Kokeshi are wooden lacquered dolls from japanese culture. Traditionally handcrafted for children or given as gifts, they were thought to bring good health and the promise of a fulfilling life.
For his first collaboration with Leblon Delienne, José Levy playfully reinterprets these objects, traditionally imbued with magical qualities and symbolism – and reimagines them in a fun-loving way. The artisanal figurines were not only popular toys but were also regarded as precious objects – their simplified silhouettes became avatars of various sentiments and feeling. Levy’s interest in these objects plays on the meeting point between being both historical traditional object with magical symbolism as well as an object of popular culture.

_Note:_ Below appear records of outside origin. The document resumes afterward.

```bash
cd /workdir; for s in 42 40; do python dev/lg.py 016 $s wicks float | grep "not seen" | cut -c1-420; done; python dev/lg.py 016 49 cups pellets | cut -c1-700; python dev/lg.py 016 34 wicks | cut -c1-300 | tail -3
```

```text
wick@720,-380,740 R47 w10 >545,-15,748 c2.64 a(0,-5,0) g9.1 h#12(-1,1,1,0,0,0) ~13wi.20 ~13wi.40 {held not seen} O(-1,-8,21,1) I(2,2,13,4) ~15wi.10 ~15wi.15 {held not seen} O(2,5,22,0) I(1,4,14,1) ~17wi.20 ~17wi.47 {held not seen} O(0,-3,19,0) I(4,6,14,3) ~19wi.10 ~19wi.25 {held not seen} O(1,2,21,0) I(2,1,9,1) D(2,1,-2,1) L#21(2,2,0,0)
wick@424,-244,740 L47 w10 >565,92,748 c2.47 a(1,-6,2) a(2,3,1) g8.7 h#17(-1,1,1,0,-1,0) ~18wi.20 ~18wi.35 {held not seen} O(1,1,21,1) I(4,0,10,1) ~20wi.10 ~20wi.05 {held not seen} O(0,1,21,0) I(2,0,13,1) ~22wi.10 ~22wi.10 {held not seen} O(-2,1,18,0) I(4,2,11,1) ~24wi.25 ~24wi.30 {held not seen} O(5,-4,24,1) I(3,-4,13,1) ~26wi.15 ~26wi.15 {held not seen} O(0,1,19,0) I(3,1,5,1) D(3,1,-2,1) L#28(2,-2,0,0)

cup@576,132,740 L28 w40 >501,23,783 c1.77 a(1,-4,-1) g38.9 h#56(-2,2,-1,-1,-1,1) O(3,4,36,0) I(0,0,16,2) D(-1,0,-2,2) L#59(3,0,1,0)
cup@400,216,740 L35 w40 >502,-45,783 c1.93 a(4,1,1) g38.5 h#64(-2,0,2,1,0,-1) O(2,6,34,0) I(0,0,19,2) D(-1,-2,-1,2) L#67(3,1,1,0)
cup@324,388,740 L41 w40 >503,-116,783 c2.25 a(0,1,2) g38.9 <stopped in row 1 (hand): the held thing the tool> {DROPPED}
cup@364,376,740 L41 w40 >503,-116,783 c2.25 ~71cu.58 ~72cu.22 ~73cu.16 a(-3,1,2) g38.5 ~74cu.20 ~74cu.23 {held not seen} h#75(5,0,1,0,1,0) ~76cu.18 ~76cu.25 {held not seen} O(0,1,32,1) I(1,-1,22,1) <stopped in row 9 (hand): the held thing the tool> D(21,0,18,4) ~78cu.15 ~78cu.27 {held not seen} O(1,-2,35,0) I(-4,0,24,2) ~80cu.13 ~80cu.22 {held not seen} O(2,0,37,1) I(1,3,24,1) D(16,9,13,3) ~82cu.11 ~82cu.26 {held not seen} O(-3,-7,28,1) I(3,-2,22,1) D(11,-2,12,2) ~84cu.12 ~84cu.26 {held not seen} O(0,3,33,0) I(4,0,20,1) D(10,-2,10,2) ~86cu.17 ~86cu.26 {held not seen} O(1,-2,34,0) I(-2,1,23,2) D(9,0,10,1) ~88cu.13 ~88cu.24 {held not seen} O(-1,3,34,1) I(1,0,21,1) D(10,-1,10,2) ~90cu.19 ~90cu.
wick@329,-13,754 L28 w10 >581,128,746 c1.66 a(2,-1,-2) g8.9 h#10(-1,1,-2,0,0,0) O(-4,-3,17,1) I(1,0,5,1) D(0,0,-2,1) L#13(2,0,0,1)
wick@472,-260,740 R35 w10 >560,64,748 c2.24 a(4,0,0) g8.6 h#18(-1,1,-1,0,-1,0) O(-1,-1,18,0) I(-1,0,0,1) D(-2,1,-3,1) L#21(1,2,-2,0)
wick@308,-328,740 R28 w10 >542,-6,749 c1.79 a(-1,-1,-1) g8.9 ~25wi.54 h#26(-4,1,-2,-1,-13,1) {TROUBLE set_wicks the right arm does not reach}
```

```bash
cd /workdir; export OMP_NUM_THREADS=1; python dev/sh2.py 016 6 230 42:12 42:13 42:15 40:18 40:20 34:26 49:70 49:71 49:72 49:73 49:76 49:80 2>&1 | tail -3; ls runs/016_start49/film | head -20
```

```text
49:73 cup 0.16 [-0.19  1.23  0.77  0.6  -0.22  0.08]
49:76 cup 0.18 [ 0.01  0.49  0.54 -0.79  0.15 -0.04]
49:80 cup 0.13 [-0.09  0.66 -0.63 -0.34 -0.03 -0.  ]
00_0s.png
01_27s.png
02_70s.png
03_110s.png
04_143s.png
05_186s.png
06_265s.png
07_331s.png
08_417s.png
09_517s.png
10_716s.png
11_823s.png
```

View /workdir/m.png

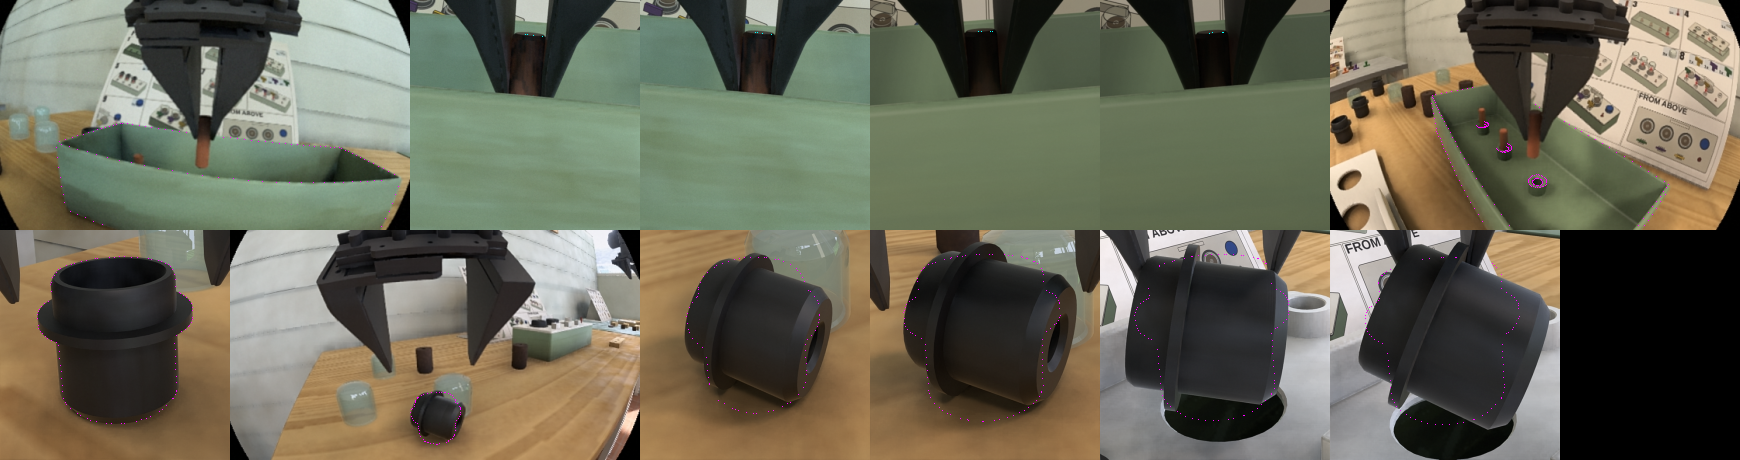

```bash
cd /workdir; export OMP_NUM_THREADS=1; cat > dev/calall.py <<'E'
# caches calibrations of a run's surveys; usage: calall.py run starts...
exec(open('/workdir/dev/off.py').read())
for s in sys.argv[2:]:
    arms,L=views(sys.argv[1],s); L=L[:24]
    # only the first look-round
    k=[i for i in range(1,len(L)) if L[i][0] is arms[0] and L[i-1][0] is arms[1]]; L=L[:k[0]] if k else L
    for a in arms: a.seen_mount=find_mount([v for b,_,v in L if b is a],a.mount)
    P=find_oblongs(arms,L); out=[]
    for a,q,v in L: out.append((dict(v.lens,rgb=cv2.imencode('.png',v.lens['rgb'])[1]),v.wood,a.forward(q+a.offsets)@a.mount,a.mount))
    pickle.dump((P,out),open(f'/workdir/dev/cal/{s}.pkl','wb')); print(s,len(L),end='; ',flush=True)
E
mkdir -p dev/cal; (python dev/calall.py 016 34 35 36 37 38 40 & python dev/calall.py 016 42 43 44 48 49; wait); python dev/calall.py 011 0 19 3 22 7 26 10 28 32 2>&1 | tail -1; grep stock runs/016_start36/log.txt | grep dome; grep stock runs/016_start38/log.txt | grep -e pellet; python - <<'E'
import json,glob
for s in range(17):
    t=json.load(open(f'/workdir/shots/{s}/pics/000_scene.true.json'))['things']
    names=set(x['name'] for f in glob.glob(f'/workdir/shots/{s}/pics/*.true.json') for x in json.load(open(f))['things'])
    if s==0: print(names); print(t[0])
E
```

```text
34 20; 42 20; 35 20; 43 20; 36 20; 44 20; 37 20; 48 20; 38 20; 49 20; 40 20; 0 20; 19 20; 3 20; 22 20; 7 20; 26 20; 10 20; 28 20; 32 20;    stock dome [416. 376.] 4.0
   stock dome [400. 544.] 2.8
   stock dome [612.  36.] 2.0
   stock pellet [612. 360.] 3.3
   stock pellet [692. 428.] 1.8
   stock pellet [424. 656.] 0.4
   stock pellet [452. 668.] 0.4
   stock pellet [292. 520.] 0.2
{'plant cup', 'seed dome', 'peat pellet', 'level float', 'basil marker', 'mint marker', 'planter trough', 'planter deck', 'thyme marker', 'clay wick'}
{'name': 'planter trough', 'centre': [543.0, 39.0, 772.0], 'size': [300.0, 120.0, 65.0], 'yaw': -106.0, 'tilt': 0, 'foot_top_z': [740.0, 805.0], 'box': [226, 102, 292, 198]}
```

Levy’s figurines are characterised by two fundamental design concepts. Firstly abstraction – unlike their historical counterparts, Levy’s dolls are entirely black and devoid of colour which was traditionally used to animate them. The figurines are no longer characterised by their hand-painted decorative forms, but rather the
varying textures of the lacquer, with the additional application of leather, bamboo fibres and burned wood. As the light moves across their uniform black surfaces the irregularities are subtly highlighted to give the objects a quality of movement and life. The second concept is the change of scale. Traditionally the figurines are miniature models of the human figure. Here, Levy’s object of reference is no longer the human body but rather the doll itself, and the scaling process is an enlargement rather than a reduction. These large, dark Kokeshi figures exceed human
proportions and in turn give a new magnitude to the techniques involved in the production process. The meticulous details are now amplified and subject to scrutiny. The abstraction of the carved cuts to evoke the fold of a garment, the sketched eyes, or the movement of the hair, go beyond their figurative attributes.